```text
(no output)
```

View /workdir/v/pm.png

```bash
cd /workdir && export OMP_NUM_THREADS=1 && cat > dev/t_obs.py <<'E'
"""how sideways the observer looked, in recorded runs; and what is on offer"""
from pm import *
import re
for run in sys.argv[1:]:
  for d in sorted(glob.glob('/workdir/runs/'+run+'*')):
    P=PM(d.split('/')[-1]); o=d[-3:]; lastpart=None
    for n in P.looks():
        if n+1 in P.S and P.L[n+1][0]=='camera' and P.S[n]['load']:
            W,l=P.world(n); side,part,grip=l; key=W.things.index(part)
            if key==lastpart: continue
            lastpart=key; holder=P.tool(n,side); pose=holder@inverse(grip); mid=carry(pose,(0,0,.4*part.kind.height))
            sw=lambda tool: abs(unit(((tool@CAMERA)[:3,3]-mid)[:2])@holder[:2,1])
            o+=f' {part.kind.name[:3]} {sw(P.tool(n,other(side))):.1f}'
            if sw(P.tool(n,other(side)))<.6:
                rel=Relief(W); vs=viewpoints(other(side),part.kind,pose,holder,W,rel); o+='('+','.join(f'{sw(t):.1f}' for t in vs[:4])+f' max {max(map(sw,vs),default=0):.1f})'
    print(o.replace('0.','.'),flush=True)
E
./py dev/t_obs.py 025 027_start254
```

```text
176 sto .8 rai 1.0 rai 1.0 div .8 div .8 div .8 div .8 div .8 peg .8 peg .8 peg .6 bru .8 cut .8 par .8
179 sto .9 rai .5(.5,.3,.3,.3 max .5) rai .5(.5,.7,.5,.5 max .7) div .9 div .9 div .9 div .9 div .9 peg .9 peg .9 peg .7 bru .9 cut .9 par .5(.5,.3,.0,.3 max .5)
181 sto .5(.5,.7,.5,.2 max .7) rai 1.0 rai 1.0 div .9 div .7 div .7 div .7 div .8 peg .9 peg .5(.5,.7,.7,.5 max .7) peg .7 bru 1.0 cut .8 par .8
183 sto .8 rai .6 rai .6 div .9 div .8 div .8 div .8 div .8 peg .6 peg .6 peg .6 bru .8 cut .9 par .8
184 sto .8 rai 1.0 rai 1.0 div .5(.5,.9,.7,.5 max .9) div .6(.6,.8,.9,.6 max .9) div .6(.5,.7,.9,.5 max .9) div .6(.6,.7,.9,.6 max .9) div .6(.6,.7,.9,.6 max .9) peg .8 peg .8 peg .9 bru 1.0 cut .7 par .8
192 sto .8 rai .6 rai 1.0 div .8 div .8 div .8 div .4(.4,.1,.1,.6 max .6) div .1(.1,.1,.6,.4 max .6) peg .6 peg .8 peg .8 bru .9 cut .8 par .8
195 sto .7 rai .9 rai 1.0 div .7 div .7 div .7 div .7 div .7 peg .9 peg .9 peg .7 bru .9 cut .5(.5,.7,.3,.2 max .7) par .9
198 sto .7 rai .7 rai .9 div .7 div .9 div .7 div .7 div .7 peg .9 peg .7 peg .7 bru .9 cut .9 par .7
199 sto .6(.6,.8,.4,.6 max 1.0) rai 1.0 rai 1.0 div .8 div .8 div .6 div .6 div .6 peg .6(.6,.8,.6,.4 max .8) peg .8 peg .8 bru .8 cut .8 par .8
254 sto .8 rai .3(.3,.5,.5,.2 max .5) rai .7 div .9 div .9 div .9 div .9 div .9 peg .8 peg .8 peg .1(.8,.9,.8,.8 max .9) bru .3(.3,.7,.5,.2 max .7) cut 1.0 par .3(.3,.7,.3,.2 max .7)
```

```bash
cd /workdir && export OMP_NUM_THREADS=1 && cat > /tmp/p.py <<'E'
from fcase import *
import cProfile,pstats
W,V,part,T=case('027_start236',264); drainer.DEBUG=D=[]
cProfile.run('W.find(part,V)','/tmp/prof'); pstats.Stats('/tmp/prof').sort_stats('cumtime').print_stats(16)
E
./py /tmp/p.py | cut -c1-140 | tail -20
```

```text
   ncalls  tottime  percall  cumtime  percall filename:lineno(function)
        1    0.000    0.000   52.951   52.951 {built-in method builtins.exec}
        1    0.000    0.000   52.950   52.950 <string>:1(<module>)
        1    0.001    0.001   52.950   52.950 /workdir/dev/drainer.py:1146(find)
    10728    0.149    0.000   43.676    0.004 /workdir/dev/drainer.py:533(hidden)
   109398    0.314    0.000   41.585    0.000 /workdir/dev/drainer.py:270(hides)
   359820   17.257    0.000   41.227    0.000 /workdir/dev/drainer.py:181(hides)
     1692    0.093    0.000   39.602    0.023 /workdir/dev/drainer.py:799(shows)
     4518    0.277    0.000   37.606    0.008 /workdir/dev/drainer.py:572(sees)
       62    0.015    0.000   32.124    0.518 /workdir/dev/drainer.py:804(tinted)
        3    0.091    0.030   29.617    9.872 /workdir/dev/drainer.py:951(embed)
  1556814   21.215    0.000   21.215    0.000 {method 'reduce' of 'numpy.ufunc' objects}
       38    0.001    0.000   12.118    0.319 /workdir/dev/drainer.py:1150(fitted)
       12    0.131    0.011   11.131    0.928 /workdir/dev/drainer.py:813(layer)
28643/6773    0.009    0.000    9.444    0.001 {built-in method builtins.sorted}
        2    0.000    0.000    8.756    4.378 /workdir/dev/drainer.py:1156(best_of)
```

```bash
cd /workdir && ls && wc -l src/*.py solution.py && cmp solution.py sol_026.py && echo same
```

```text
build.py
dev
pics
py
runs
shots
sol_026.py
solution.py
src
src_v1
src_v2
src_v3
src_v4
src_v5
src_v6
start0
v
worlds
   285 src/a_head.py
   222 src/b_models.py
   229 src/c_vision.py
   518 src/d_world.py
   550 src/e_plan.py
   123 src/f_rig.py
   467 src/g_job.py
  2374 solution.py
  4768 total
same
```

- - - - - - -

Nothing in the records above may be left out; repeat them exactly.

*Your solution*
```text
(no output)
```

View /workdir/v/pm.png

```bash
cd /workdir && export OMP_NUM_THREADS=1 && cat > dev/t_obs.py <<'E'
"""how sideways the observer looked, in recorded runs; and what is on offer"""
from pm import *
import re
for run in sys.argv[1:]:
  for d in sorted(glob.glob('/workdir/runs/'+run+'*')):
    P=PM(d.split('/')[-1]); o=d[-3:]; lastpart=None
    for n in P.looks():
        if n+1 in P.S and P.L[n+1][0]=='camera' and P.S[n]['load']:
            W,l=P.world(n); side,part,grip=l; key=W.things.index(part)
            if key==lastpart: continue
            lastpart=key; holder=P.tool(n,side); pose=holder@inverse(grip); mid=carry(pose,(0,0,.4*part.kind.height))
            sw=lambda tool: abs(unit(((tool@CAMERA)[:3,3]-mid)[:2])@holder[:2,1])
            o+=f' {part.kind.name[:3]} {sw(P.tool(n,other(side))):.1f}'
            if sw(P.tool(n,other(side)))<.6:
                rel=Relief(W); vs=viewpoints(other(side),part.kind,pose,holder,W,rel); o+='('+','.join(f'{sw(t):.1f}' for t in vs[:4])+f' max {max(map(sw,vs),default=0):.1f})'
    print(o.replace('0.','.'),flush=True)
E
./py dev/t_obs.py 025 027_start254
```

```text
176 sto .8 rai 1.0 rai 1.0 div .8 div .8 div .8 div .8 div .8 peg .8 peg .8 peg .6 bru .8 cut .8 par .8
179 sto .9 rai .5(.5,.3,.3,.3 max .5) rai .5(.5,.7,.5,.5 max .7) div .9 div .9 div .9 div .9 div .9 peg .9 peg .9 peg .7 bru .9 cut .9 par .5(.5,.3,.0,.3 max .5)
181 sto .5(.5,.7,.5,.2 max .7) rai 1.0 rai 1.0 div .9 div .7 div .7 div .7 div .8 peg .9 peg .5(.5,.7,.7,.5 max .7) peg .7 bru 1.0 cut .8 par .8
183 sto .8 rai .6 rai .6 div .9 div .8 div .8 div .8 div .8 peg .6 peg .6 peg .6 bru .8 cut .9 par .8
184 sto .8 rai 1.0 rai 1.0 div .5(.5,.9,.7,.5 max .9) div .6(.6,.8,.9,.6 max .9) div .6(.5,.7,.9,.5 max .9) div .6(.6,.7,.9,.6 max .9) div .6(.6,.7,.9,.6 max .9) peg .8 peg .8 peg .9 bru 1.0 cut .7 par .8
192 sto .8 rai .6 rai 1.0 div .8 div .8 div .8 div .4(.4,.1,.1,.6 max .6) div .1(.1,.1,.6,.4 max .6) peg .6 peg .8 peg .8 bru .9 cut .8 par .8
195 sto .7 rai .9 rai 1.0 div .7 div .7 div .7 div .7 div .7 peg .9 peg .9 peg .7 bru .9 cut .5(.5,.7,.3,.2 max .7) par .9
198 sto .7 rai .7 rai .9 div .7 div .9 div .7 div .7 div .7 peg .9 peg .7 peg .7 bru .9 cut .9 par .7
199 sto .6(.6,.8,.4,.6 max 1.0) rai 1.0 rai 1.0 div .8 div .8 div .6 div .6 div .6 peg .6(.6,.8,.6,.4 max .8) peg .8 peg .8 bru .8 cut .8 par .8
254 sto .8 rai .3(.3,.5,.5,.2 max .5) rai .7 div .9 div .9 div .9 div .9 div .9 peg .8 peg .8 peg .1(.8,.9,.8,.8 max .9) bru .3(.3,.7,.5,.2 max .7) cut 1.0 par .3(.3,.7,.3,.2 max .7)
```

```bash
cd /workdir && export OMP_NUM_THREADS=1 && cat > /tmp/p.py <<'E'
from fcase import *
import cProfile,pstats
W,V,part,T=case('027_start236',264); drainer.DEBUG=D=[]
cProfile.run('W.find(part,V)','/tmp/prof'); pstats.Stats('/tmp/prof').sort_stats('cumtime').print_stats(16)
E
./py /tmp/p.py | cut -c1-140 | tail -20
```

```text
   ncalls  tottime  percall  cumtime  percall filename:lineno(function)
        1    0.000    0.000   52.951   52.951 {built-in method builtins.exec}
        1    0.000    0.000   52.950   52.950 <string>:1(<module>)
        1    0.001    0.001   52.950   52.950 /workdir/dev/drainer.py:1146(find)
    10728    0.149    0.000   43.676    0.004 /workdir/dev/drainer.py:533(hidden)
   109398    0.314    0.000   41.585    0.000 /workdir/dev/drainer.py:270(hides)
   359820   17.257    0.000   41.227    0.000 /workdir/dev/drainer.py:181(hides)
     1692    0.093    0.000   39.602    0.023 /workdir/dev/drainer.py:799(shows)
     4518    0.277    0.000   37.606    0.008 /workdir/dev/drainer.py:572(sees)
       62    0.015    0.000   32.124    0.518 /workdir/dev/drainer.py:804(tinted)
        3    0.091    0.030   29.617    9.872 /workdir/dev/drainer.py:951(embed)
  1556814   21.215    0.000   21.215    0.000 {method 'reduce' of 'numpy.ufunc' objects}
       38    0.001    0.000   12.118    0.319 /workdir/dev/drainer.py:1150(fitted)
       12    0.131    0.011   11.131    0.928 /workdir/dev/drainer.py:813(layer)
28643/6773    0.009    0.000    9.444    0.001 {built-in method builtins.sorted}
        2    0.000    0.000    8.756    4.378 /workdir/dev/drainer.py:1156(best_of)
```

```bash
cd /workdir && ls && wc -l src/*.py solution.py && cmp solution.py sol_026.py && echo same
```

```text
build.py
dev
pics
py
runs
shots
sol_026.py
solution.py
src
src_v1
src_v2
src_v3
src_v4
src_v5
src_v6
start0
v
worlds
   285 src/a_head.py
   222 src/b_models.py
   229 src/c_vision.py
   518 src/d_world.py
   550 src/e_plan.py
   123 src/f_rig.py
   467 src/g_job.py
  2374 solution.py
  4768 total
same
```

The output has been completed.